Knightshayes Court, Devon

NT 540412

Summary

Dish, earthenware with tin-glaze (maiolica), probably made in Montelupo, Tuscany, Italy, c. 1600-20; painted with an armorial shield surmounted by a crown bearing the arms of Medici.

Full description

The Montelupo pottery workshop, located on the Arno, north-west of Florence, was patronised by the wealthy Medici family, they had a villa nearby at Cafaggiolo. Montelupo provided ceramics for many well to do Florentine families. The arms of the Medici family includes five red balls (palle, in Italian) and one blue, on a gold shield, which decorate numerous buildings all over Florence and Tuscany, but also the ceramics that they commission. This dish was formerly in the collection of Sir William Stirling-Maxwell (1818-1878), 9th Bt., of Keir, Perthshire, and later also Pollok, near Glasgow, Scotland. Much of the Stirling and Maxwell family wealth came from West Indian plantations with enslaved African labour, for which they received compensation in 1833. Stirling-Maxwell formed the largest collection of Spanish art in Britain, some of which remains at Pollok House, when the contents were gifted to Glasgow Corporation in 1967. Highlights of his maiolica collection was sold by his grandson Lt.
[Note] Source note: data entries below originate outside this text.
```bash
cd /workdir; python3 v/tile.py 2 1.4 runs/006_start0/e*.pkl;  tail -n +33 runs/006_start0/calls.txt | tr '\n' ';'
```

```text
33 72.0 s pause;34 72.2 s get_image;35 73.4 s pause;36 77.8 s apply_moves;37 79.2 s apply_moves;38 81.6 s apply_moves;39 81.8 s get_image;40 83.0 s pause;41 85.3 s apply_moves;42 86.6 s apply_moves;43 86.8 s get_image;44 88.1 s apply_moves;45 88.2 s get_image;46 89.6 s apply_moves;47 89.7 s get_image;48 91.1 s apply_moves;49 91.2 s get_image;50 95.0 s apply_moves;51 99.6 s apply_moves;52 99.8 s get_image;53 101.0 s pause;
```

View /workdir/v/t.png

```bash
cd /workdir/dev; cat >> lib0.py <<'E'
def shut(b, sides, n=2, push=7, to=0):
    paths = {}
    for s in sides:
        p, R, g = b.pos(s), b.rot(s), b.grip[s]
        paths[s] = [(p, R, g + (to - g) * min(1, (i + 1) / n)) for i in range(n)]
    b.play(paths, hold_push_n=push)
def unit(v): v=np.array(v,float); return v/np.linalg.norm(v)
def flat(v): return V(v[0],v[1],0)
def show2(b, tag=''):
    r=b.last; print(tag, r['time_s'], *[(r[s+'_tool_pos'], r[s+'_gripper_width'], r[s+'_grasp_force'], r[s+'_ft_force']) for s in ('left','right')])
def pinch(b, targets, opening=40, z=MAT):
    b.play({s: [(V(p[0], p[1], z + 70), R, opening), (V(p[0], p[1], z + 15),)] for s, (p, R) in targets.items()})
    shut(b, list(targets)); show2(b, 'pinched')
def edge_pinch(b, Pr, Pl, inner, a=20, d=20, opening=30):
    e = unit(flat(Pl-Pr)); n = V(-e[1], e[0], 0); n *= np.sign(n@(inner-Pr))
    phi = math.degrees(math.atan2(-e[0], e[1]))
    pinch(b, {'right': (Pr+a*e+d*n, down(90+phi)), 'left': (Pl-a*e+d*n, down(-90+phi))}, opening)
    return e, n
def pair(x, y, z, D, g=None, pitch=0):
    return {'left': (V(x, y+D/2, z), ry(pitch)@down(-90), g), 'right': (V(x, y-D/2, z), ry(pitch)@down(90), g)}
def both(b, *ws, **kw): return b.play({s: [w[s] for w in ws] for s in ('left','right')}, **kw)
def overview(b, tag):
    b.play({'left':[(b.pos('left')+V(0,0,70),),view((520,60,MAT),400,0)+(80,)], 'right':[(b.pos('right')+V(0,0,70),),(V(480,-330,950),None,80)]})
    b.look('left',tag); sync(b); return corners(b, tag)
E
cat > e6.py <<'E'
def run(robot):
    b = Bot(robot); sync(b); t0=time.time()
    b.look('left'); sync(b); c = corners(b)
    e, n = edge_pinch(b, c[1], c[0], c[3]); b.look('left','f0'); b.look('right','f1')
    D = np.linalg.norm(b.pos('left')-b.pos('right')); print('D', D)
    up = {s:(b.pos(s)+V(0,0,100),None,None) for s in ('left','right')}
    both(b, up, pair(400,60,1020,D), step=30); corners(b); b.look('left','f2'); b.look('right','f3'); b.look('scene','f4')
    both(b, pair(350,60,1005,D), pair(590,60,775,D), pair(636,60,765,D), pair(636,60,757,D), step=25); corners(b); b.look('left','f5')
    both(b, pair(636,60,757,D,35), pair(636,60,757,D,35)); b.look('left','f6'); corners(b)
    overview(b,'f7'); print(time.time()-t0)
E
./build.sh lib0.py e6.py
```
Col. William Joseph Stirling (1911-1983) of Keir, Perthshire, at Sotheby & Co., Catalogue of Fine Italian Majolica, 18 June 1946, and this dish appears as the third of five items in lot 72 ‘A Venice Plate, painted in the istoriato style with a woman beckoning to a pedlar, blue hilly landscape in the background, 10 in., late 16th Century; a Tazza, painted with “The Baptism”, fluted border 9 ¾ in.; a late Faenza Plate with the Medici arms, orange and yellow tints, 10 in. ; another Plate; and a small tin-enamelled blue and white Castelli Plate with armorials and date 1610, 8¼in.’ The lot purchased for 12 guineas (£12 11s. 12d.) at the sale by "Sir J Amory Sir John Heathcoat-Amory (1894-1972), 3rd Bt., of Knightshayes Court. The house, part of the collection, the garden Sir John and Lady Heathcoat-Amory created, and part of the estate were bequeathed to the National Trust by Sir John Heathcoat-Amory in 1972. The maiolica was later given by Joyce, Lady Heathcoat-Amory (1901-1997), née Wethered, a celebrated golfer.